Sabina Alam, director of publishing ethics and integrity at Taylor & Francis, says that suspicions about paper mills comprise around half of all ethics cases the publisher is dealing with. “The problem is significant not just because of volume, but also because there are different types of paper mill, and they are all highly adaptive. So, investigating the issues within a shifting-sands setting poses a lot of challenges,” she says.
“I suspect that what we have identified thus far is only the tip of the iceberg,” says David Knutson, a spokesperson for open-access publisher PLOS in San Francisco, California. “A single paper-mill case may affect tens, hundreds or even thousands of articles across multiple publishers.”
The integrity hub’s first tool works by scanning papers for more than 70 signals that could indicate that the manuscript has been generated by a paper mill. Those involved remain tight-lipped about what those signals are, so as not to tip off fraudsters. But previous public work has suggested red flags such as formulaic article titles and layouts, bar charts with identical profiles claiming to represent data from different experiments, suspicious-looking author e-mail addresses or strange turns of phrase that could indicate the use of automated translation software.
Duplicate submissions
The second tool is designed to alert editors when someone has submitted a paper to several journals at once. Paper mills use this tactic to try to get papers accepted more quickly (it is considered inappropriate to submit a full manuscript to multiple journals at once).
Christopher says that ferreting out these duplicate submissions will be a “really big and important step” in tackling paper mills. Previously, journals had no way of knowing whether a paper that they might be considering for publication was also under review elsewhere.
Publishers unite to tackle doctored images in research papers
Sharing data securely between publishers is legally problematic, because of data processing and anti-competition laws. The manuscripts that researchers submit to journals are confidential, and cannot be shared easily between journals and publishers. But the hub is putting in place a series of technical measures so that only minimal snippets of information are collected from publishers. “The hub works in such a way that information can be correlated and compared to each other,” says Hylke Koers, who heads STM Solutions — a subsidiary of STM that is developing the hub. Information will also be encrypted for security.
Such collaboration between publishers is crucial, says Elena Vica, head of research integrity at open-access publisher Frontiers in Lausanne, Switzerland. “If we don’t work together, the problem may only be shifted from one journal or one publisher to another,” she says.
The final technical element of the hub will be an analysis of available software that can spot manipulated images in manuscripts.
Assistance for editors
Joris van Rossum, director of research integrity at STM, says that the organization hopes to have versions of the paper-mill detection and duplicate-submission alerts available for wider use by early next year.
The applications will support rather than replace editors and peer reviewers, says Nicola Nugent, publishing manager for quality and ethics at the Royal Society of Chemistry in London, which has been involved in developing the hub. Alerts will still need to be acted on by people, but some degree of automation is important, because “publishers are often working at significant scale, assessing high volumes of submissions”, she says.
As well as the online tools, STM is working with the Committee on Publication Ethics, an advisory body based in Eastleigh, UK, to provide publishers with guidance and policies on how to deal with integrity issues.
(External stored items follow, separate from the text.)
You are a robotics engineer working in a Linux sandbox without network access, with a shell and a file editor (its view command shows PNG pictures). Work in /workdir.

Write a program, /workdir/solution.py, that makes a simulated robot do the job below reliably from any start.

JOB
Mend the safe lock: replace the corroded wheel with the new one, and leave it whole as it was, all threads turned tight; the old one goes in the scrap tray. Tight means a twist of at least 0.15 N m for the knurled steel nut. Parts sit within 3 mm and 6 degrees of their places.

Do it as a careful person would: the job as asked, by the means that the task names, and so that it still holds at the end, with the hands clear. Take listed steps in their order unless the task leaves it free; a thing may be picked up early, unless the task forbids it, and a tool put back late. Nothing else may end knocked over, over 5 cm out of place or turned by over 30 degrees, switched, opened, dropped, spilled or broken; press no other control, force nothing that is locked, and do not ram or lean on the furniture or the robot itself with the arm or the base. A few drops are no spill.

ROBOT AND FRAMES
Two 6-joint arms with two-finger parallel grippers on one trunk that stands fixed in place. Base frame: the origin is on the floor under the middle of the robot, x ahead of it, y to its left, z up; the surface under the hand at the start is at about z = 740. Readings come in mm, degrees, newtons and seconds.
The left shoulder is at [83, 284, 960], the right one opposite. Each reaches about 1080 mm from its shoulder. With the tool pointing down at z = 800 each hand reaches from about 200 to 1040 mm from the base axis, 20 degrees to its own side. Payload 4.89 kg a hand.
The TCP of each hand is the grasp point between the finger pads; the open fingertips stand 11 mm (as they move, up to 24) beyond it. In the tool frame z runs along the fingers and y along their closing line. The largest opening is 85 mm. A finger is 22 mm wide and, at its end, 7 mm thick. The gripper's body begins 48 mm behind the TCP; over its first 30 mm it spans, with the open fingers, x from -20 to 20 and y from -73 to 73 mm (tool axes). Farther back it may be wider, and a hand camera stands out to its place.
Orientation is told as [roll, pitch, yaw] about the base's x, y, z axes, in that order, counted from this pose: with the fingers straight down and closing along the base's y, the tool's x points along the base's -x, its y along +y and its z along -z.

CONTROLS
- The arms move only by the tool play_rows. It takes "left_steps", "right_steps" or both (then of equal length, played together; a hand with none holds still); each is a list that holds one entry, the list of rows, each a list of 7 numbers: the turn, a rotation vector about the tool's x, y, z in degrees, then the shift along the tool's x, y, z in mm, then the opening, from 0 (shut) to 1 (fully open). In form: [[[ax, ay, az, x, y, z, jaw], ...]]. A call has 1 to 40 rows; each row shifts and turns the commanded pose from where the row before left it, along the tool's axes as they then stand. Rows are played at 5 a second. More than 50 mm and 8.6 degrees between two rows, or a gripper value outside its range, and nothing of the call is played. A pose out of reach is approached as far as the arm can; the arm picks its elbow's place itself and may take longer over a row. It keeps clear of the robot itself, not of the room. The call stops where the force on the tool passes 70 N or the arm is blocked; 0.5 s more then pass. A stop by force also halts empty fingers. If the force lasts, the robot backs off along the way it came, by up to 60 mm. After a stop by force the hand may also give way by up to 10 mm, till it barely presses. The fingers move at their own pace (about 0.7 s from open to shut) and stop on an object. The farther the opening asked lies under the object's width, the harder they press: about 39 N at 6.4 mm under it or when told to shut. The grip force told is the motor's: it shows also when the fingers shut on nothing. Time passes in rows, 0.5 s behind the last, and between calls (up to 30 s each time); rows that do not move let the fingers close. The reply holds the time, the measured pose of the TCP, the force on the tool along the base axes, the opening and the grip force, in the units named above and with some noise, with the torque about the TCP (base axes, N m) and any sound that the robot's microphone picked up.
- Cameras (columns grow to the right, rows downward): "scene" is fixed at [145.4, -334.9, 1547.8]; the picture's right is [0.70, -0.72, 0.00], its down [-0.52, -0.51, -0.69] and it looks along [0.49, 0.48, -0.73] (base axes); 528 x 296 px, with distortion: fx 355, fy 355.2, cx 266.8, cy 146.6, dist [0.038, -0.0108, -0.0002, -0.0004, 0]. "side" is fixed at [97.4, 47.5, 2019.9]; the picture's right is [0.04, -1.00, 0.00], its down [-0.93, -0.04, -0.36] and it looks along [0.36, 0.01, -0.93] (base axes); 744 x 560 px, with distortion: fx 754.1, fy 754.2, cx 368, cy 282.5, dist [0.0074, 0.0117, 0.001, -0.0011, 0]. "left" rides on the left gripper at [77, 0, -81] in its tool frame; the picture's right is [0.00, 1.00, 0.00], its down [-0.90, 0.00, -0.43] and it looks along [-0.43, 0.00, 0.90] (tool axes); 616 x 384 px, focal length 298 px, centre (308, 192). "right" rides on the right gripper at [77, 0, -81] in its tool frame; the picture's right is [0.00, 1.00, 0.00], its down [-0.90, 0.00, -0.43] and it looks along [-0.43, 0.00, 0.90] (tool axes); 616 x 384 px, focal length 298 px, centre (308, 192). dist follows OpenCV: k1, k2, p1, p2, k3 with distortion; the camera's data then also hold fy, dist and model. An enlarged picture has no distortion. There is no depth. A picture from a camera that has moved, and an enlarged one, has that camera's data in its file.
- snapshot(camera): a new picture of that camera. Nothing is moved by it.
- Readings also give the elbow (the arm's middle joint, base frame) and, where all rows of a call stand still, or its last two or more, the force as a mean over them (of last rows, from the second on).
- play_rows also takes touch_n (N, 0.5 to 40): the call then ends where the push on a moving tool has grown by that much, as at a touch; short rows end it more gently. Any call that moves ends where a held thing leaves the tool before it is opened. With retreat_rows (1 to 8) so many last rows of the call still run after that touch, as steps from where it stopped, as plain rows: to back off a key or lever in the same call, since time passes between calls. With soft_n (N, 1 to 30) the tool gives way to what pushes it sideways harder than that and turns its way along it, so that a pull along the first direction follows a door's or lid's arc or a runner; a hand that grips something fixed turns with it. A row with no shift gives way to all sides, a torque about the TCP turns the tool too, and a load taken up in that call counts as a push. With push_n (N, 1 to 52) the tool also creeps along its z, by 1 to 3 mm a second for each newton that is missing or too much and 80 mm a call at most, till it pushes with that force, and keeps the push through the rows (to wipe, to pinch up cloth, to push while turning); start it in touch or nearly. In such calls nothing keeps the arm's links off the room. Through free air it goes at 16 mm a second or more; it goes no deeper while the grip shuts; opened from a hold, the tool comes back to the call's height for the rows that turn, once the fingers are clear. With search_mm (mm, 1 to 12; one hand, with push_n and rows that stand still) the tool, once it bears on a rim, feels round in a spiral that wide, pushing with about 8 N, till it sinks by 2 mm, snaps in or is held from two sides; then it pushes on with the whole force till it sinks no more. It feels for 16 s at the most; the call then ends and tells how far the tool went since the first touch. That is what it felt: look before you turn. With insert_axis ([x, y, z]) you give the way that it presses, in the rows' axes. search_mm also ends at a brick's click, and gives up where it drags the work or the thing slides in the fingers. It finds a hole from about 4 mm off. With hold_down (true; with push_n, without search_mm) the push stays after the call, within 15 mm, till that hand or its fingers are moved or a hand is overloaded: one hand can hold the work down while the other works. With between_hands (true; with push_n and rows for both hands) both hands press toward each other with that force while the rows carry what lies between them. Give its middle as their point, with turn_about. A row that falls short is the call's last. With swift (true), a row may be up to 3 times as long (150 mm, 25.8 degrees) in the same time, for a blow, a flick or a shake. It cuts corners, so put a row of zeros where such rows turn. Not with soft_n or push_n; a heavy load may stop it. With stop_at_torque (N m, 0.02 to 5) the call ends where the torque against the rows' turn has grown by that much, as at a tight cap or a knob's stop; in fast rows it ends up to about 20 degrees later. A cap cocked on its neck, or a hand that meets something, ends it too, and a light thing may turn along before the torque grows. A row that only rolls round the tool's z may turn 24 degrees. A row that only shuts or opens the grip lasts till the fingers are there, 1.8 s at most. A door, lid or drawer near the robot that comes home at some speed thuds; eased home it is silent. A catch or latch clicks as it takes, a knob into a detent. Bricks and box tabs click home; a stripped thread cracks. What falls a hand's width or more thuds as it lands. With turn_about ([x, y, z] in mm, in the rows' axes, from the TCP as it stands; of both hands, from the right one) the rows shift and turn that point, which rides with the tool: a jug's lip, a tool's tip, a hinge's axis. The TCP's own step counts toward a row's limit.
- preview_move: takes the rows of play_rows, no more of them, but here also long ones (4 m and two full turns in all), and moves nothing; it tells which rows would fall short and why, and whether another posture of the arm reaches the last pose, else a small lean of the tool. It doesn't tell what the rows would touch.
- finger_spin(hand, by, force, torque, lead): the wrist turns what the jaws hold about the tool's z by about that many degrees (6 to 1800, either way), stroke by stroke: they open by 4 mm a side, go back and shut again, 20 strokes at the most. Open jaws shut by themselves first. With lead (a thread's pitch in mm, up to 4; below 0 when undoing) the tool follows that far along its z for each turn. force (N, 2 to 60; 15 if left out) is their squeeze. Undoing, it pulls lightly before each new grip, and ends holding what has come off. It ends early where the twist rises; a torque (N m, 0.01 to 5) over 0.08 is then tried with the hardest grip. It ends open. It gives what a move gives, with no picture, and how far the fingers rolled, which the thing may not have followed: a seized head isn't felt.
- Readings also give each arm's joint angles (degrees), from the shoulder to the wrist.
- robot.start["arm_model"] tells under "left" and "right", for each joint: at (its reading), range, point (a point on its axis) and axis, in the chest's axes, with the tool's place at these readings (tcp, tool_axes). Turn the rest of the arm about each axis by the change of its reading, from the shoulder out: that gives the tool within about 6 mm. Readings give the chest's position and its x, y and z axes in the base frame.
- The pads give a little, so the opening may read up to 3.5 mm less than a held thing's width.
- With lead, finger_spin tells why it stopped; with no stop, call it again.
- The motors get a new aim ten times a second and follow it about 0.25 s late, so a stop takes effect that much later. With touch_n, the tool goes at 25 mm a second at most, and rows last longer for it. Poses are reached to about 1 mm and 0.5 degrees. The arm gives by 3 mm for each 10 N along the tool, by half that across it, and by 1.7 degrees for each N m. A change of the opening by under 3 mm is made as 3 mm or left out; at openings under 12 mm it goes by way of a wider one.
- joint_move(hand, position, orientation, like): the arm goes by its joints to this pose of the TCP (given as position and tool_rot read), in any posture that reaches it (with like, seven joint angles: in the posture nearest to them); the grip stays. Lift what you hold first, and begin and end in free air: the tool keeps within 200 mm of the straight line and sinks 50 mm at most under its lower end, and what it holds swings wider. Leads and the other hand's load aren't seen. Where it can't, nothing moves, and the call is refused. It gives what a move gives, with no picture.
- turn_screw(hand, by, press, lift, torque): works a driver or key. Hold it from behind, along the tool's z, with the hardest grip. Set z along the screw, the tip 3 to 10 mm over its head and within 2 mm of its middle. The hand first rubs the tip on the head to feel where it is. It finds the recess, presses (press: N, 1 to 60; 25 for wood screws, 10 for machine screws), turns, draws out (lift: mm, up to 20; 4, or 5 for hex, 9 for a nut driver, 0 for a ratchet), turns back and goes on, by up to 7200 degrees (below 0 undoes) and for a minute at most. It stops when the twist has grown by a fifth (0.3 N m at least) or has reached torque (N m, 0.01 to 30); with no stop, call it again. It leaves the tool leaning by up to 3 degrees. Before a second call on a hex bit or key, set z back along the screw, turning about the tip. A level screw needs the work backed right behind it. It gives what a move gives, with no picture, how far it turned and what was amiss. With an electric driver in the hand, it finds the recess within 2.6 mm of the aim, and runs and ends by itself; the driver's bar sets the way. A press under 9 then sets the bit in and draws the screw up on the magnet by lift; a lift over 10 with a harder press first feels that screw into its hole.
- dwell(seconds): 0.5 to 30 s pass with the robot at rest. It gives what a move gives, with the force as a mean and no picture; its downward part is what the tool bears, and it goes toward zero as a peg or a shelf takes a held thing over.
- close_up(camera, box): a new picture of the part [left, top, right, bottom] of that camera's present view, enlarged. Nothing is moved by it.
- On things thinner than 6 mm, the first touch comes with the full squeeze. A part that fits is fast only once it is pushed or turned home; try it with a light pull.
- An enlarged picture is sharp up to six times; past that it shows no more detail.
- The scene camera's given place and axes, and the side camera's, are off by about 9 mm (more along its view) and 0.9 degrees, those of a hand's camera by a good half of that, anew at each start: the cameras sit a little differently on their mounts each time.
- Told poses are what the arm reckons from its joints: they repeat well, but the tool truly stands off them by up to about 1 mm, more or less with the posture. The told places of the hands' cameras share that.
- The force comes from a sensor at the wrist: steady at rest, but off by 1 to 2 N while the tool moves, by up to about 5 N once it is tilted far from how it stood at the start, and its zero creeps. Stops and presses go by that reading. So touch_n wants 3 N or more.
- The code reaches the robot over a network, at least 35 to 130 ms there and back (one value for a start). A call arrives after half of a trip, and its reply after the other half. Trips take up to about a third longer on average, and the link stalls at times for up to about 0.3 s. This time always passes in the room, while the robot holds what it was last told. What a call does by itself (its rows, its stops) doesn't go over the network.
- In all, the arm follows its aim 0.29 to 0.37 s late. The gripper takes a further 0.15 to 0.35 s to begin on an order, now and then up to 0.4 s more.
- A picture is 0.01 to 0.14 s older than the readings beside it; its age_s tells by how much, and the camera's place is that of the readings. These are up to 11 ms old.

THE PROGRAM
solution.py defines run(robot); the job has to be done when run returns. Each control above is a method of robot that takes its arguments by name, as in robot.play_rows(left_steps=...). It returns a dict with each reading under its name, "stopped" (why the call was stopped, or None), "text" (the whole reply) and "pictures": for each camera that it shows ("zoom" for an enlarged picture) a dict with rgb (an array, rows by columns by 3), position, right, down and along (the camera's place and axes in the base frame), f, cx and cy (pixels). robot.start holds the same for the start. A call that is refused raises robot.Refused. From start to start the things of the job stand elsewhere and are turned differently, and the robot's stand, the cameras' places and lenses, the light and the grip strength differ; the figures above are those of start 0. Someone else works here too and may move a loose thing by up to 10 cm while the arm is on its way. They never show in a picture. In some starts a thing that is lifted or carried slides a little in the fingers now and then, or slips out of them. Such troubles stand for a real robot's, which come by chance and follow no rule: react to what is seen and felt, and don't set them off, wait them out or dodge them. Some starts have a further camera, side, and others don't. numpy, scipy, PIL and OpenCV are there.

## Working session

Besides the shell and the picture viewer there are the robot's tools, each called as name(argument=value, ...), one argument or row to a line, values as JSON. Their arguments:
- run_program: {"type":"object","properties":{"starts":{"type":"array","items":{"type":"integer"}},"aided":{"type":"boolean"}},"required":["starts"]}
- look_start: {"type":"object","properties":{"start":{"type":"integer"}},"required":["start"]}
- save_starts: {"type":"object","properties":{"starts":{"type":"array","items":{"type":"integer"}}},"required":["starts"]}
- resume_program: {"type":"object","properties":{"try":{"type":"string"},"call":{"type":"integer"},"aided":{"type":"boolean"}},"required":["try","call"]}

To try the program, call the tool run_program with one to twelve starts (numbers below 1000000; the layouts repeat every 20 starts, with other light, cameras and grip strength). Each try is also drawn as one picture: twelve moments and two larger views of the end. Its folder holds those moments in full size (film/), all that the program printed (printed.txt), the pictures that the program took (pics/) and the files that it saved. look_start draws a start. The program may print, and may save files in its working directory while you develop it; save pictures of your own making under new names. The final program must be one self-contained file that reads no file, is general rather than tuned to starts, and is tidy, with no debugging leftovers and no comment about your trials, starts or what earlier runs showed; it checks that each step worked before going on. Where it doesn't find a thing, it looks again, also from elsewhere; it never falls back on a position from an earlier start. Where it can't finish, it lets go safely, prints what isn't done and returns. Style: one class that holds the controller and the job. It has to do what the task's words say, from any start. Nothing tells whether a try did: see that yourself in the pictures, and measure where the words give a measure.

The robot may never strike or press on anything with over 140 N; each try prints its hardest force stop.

It is producing a series of workshops for publishers to share information and learn from each other.
So far, the hub has been funded by an initial, undisclosed, investment by STM. Next year, the company will be seeking voluntary funding from hub members and looking at how to make the project financially sustainable. “It’s still too early to speculate, but we expect to recover at least part of the operational costs by a fee for integrating the hub into the publishers’ editorial systems,” says van Rossum.